Atualizado em 17 de janeiro de 2026 às 10:37
Integrantes do Partido dos Panteras Negras para Autodefesa, incluindo Paul Birdsong (à dir.), marcham em protesto nos EUA

O assassinato de Renee Nicole Good, morta a tiros por um agente do Serviço de Imigração e Alfândega dos Estados Unidos (ICE) em Minneapolis, provocou uma nova onda de protestos nos EUA e reacendeu temores sobre violência de estado.

Integrantes de um grupo que se identifica como Black Panther Party for Self-Defense (Partido dos Panteras Negras para Autodefesa) passaram a atuar de forma mais visível na Filadélfia, incluindo com presença armada em manifestações públicas.

Na última semana, membros participaram de um protesto contra o ICE em frente à prefeitura da Filadélfia, portando armas militares. Eles afirmam ter respaldo legal para portar armamento e dizem que sua atuação é uma resposta direta ao que consideram violência promovida pelo governo Donald Trump e pelo aumento da presença de agentes federais em cidades americanas.

Segundo o grupo, trata-se de uma retomada do Partido dos Panteras Negras original, movimento criado nos anos 1960, e alguns de seus integrantes receberam orientação de integrantes históricos ainda vivos. Um dos líderes é Paul Birdsong, de 39 anos, que se apresenta como presidente nacional da organização. Ele afirma que a presença armada visa proteger manifestantes e comunidades negras.

Birdsong esteve no protesto um dia depois de o agente do ICE Jonathan Ross ter matado Renee Good, de 37 anos. “Isso não teria acontecido se estivéssemos lá. Ninguém teria sido tocado”, afirmou. O governo Trump defendeu rapidamente o agente, com o vice-presidente JD Vance alegando que Ross teria “imunidade absoluta” e estava apenas “fazendo seu trabalho”. Autoridades de Minnesota, no entanto, pediram investigação sobre o caso.

Birdsong diz que os Panteras Negros da Filadélfia organizam, há anos, distribuições semanais de alimentos gratuitos no norte da cidade.

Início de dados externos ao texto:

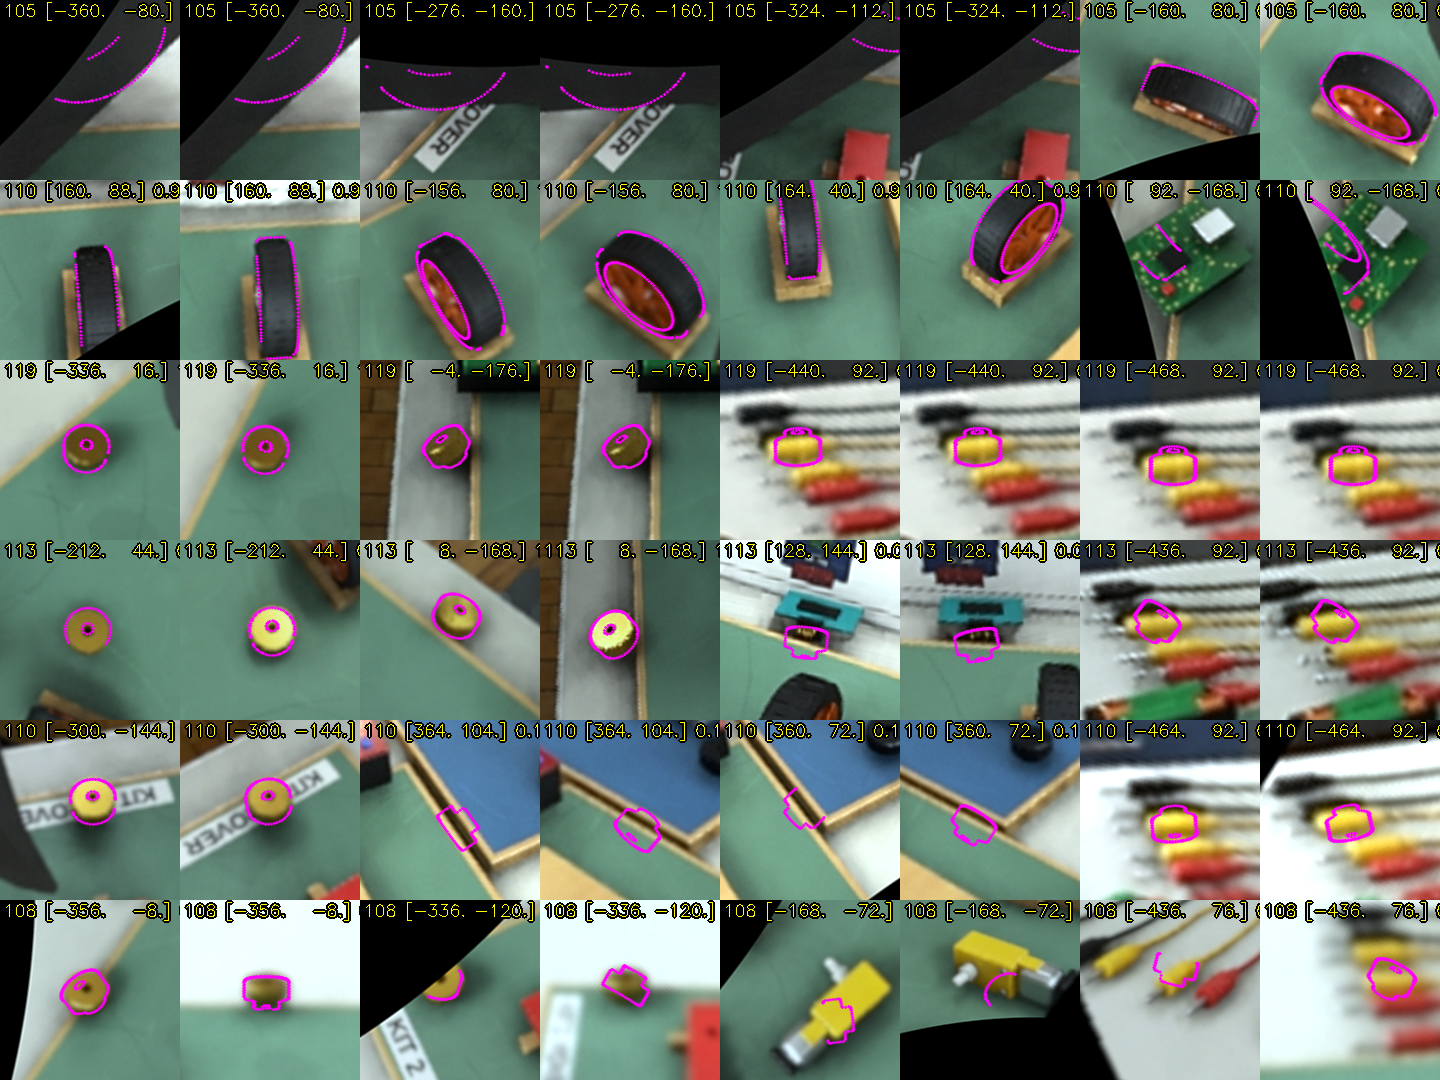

Na última sexta-feira, montaram um ponto de apoio em frente a uma igreja, oferecendo frutas, verduras, pão, enlatados, itens de higiene, roupas infantis e sopa à comunidade local.

De acordo com Birdsong, os recursos vêm de contribuições dos próprios membros e de doações de moradores. O grupo afirma ter menos de 100 integrantes na cidade e recentemente passou a ocupar um imóvel que, segundo Birdsong, já teria sido sede de uma filial original dos Panteras Negras.

O Partido dos Panteras Negras original foi fundado em 1966 por Bobby Seale e Huey P. Newton, em Oakland, Califórnia, com foco no combate à brutalidade policial e na promoção de programas sociais voltados a comunidades negras, como alimentação, saúde e educação.

Foi alvo de repressão do FBI sob o comando de J. Edgar Hoover, que buscou “desacreditar, desarticular e destruir” organizações de direitos civis. Casos emblemáticos incluem a morte de Fred Hampton e Mark Clark, em Chicago, durante uma operação policial.

Especialistas em direitos civis e defensores da democracia costumam argumentar que a não violência é fundamental para protestos eficazes e que armas tendem a aumentar o risco de confrontos. A legislação da Pensilvânia permite o porte ostensivo de armas, mas na Filadélfia — classificada como “cidade de primeira classe” — é obrigatória licença específica para porte, segundo advogados especializados.

Birdsong rebate as críticas. “Nós nos sentimos seguros aqui. Não há polícia nem traficantes nos ameaçando”, afirmou. Durante a distribuição de alimentos, enquanto alguns membros serviam sopa a crianças e moradores, outros faziam a segurança do local portando fuzis e armas semiautomáticas.